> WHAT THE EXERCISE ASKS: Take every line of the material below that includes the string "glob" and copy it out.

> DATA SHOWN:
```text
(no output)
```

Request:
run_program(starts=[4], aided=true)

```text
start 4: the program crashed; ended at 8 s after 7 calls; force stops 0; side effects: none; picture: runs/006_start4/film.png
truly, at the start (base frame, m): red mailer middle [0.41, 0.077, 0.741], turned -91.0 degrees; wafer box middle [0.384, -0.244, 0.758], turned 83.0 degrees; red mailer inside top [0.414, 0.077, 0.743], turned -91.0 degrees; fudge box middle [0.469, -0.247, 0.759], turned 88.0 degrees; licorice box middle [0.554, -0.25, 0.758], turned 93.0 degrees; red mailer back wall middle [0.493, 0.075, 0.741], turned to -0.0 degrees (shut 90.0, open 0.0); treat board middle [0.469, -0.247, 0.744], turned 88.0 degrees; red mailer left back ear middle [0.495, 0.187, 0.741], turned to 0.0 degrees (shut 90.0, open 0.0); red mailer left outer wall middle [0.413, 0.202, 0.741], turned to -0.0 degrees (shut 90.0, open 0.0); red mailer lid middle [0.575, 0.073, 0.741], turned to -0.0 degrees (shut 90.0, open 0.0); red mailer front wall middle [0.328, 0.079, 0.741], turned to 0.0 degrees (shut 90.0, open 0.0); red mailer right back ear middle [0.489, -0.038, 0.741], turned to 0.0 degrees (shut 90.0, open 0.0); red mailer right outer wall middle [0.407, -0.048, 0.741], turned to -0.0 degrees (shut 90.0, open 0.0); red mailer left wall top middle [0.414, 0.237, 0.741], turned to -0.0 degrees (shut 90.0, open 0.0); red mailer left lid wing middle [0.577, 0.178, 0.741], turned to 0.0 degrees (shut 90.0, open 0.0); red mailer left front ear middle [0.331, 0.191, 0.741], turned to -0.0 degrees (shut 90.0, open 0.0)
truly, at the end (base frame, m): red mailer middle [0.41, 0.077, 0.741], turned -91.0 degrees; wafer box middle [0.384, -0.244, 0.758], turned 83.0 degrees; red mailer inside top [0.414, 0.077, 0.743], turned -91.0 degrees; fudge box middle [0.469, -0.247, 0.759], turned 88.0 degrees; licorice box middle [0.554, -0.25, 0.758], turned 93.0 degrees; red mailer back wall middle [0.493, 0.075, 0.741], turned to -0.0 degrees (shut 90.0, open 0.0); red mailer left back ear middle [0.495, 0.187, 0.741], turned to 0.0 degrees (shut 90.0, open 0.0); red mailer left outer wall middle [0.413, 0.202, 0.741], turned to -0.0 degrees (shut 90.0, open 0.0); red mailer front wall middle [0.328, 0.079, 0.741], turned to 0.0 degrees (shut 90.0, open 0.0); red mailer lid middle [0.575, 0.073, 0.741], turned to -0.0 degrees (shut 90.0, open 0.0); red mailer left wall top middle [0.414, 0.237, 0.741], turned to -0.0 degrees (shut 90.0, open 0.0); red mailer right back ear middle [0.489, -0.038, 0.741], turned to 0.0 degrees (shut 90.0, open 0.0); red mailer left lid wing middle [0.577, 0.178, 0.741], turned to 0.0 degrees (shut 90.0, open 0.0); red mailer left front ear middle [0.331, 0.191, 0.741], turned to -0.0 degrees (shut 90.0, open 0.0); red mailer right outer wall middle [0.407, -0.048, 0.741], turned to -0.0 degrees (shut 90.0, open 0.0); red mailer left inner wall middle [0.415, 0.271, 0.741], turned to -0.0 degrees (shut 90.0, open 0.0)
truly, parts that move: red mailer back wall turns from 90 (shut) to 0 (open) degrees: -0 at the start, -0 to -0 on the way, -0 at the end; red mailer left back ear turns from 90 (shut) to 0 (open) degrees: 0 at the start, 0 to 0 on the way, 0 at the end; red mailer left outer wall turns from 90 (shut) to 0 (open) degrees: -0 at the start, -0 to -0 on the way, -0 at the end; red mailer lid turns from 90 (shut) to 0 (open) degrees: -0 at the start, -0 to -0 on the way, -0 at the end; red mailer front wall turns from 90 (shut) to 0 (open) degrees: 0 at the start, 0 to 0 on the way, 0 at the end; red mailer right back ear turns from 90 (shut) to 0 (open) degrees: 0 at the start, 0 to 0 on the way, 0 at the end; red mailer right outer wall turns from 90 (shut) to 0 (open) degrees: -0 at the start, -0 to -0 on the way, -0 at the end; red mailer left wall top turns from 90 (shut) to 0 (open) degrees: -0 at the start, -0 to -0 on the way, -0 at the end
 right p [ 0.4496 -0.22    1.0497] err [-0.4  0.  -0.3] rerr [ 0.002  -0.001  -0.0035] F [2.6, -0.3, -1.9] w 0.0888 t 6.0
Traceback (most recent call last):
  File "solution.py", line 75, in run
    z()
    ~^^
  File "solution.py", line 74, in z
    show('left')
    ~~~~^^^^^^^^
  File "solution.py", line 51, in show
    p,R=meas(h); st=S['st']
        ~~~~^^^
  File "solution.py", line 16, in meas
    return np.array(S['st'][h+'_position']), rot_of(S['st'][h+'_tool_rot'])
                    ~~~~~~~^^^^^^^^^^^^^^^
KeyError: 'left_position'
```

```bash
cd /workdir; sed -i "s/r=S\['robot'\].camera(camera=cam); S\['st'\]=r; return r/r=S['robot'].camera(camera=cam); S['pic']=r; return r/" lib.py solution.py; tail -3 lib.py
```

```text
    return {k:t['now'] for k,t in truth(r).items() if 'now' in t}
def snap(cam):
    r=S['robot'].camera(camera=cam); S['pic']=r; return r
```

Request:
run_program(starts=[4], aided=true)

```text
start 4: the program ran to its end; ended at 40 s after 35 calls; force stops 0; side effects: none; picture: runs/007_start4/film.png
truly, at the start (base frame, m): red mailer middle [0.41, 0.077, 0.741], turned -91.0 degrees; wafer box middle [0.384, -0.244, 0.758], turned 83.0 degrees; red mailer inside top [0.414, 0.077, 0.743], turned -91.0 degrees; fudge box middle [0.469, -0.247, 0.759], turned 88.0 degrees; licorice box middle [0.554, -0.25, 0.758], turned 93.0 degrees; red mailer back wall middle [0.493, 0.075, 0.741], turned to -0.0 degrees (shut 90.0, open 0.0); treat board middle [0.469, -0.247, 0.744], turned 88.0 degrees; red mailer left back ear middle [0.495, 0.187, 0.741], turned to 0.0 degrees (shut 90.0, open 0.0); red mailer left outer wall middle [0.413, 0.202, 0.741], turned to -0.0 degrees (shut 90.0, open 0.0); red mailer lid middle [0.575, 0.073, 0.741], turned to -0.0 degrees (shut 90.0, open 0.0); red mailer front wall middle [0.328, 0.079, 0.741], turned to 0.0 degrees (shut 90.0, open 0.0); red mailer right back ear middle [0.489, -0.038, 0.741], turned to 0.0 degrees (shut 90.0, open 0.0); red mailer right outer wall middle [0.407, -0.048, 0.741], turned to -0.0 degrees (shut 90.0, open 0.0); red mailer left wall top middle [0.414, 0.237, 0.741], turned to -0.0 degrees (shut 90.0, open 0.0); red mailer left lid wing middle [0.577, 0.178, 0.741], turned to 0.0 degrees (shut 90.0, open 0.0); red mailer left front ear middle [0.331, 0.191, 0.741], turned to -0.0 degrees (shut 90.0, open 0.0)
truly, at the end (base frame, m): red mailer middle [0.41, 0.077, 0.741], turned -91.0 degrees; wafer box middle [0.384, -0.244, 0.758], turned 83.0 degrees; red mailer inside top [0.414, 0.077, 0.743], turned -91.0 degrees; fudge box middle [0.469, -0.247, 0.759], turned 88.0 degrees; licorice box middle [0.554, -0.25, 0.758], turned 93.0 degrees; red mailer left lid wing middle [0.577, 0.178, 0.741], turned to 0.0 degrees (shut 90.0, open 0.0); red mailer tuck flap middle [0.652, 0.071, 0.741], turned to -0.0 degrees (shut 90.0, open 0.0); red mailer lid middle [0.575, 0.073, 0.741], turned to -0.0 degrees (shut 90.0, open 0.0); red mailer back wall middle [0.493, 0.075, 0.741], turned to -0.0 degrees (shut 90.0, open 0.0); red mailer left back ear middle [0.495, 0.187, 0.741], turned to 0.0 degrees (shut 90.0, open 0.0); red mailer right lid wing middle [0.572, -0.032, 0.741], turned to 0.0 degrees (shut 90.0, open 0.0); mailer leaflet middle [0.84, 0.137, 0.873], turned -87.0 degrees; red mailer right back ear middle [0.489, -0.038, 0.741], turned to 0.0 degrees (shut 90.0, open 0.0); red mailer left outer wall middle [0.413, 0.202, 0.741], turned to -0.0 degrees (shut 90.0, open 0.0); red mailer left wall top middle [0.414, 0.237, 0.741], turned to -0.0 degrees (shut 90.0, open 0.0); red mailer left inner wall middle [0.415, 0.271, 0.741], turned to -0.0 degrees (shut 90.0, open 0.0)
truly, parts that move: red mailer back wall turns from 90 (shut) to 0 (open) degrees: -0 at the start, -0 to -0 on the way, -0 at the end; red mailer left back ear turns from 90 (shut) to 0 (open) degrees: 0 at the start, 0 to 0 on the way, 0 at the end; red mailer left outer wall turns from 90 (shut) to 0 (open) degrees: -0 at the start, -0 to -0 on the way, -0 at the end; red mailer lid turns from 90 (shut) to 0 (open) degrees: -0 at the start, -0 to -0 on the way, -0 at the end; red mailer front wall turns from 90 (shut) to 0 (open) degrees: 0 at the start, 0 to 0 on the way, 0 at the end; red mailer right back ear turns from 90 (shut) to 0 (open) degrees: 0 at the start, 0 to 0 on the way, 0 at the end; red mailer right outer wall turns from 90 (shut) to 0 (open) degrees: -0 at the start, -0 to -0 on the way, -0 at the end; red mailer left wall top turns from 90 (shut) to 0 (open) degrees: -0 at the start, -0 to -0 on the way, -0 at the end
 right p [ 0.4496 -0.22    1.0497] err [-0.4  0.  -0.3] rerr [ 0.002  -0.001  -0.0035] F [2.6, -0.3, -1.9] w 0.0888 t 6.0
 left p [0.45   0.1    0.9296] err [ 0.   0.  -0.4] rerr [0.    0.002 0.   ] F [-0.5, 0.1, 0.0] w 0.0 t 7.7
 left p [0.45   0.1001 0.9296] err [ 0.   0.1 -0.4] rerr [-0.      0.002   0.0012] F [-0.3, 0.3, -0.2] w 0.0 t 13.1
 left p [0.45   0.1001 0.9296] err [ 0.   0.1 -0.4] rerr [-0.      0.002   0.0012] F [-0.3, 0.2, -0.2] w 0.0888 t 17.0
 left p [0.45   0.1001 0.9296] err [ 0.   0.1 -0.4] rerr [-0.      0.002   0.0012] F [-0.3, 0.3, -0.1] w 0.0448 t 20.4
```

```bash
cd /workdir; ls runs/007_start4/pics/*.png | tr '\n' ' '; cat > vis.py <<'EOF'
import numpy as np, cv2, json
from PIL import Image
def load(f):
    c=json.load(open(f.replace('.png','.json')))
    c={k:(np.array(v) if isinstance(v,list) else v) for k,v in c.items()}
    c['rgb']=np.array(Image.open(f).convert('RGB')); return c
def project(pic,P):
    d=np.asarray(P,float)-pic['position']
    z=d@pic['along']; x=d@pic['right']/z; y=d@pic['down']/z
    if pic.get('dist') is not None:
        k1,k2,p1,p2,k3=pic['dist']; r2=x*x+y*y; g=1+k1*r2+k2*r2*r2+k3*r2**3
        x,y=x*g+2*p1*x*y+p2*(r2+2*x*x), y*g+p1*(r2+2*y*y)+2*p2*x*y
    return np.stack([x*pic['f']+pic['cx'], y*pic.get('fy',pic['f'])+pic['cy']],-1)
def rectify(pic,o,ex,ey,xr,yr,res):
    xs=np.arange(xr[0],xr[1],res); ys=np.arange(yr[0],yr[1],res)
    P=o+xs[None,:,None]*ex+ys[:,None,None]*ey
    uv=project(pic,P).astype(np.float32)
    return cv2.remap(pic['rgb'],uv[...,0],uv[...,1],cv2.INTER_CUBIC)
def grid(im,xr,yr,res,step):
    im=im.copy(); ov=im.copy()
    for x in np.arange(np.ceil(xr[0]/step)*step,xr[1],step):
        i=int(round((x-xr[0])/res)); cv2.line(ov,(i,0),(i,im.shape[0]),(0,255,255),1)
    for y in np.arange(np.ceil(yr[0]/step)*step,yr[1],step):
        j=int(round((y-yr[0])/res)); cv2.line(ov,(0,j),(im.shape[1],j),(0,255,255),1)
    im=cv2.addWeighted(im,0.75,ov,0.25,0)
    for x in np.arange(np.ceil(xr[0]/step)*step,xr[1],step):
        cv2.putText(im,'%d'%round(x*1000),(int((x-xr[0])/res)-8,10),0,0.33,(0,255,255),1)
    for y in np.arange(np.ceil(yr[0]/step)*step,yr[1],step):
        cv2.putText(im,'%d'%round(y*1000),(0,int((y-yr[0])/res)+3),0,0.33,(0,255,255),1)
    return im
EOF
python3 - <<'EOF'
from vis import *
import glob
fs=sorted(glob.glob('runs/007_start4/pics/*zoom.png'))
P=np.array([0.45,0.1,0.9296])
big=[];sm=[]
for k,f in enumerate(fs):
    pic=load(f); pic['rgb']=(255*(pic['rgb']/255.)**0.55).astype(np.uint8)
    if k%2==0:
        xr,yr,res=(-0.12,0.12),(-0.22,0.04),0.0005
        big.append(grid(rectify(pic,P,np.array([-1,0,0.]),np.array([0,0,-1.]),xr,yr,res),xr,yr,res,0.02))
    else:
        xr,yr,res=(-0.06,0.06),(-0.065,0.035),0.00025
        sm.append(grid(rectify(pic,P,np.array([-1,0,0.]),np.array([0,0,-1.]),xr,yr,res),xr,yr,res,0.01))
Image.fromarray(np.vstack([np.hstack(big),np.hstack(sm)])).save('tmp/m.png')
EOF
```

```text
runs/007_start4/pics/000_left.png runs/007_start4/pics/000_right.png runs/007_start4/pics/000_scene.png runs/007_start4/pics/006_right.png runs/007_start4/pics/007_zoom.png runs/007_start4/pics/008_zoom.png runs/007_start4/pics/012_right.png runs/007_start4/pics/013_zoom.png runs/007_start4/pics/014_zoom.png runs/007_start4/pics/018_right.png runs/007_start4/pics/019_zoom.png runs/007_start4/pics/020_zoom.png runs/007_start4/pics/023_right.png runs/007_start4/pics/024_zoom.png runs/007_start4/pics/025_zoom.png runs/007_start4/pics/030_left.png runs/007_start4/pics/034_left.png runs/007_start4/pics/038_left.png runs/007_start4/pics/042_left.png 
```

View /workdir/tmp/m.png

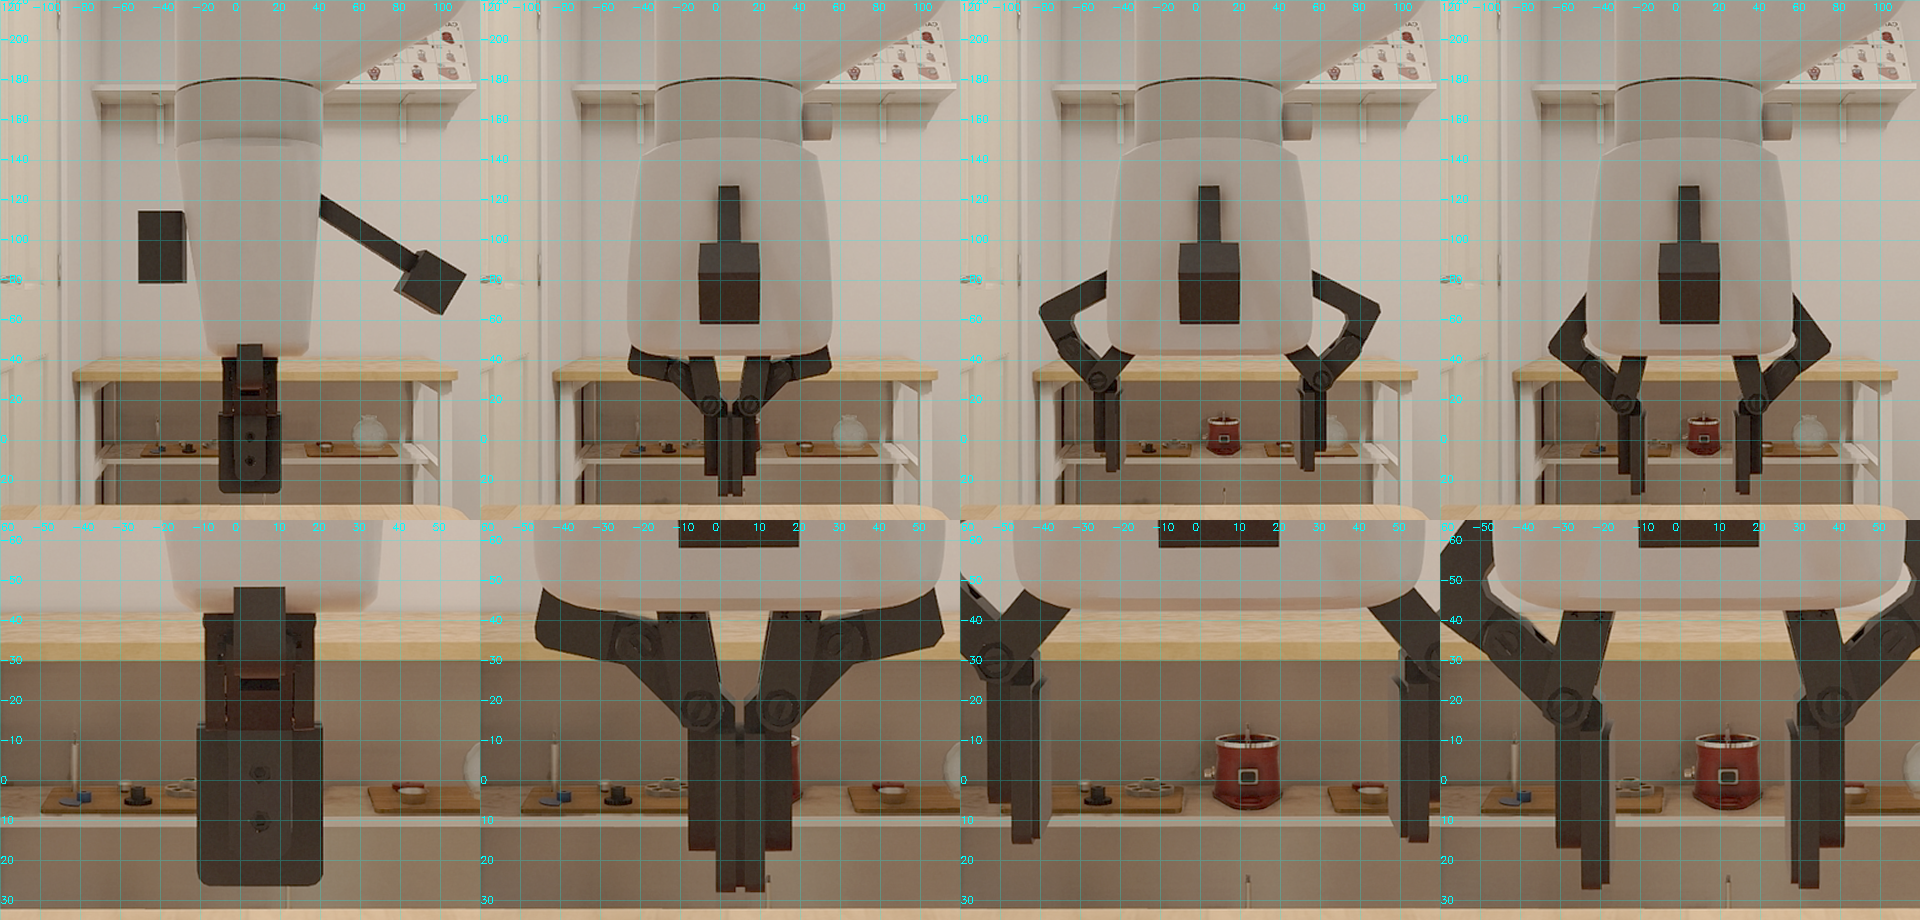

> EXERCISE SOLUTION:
import glob
fs=sorted(glob.glob('runs/007_start4/pics/*zoom.png'))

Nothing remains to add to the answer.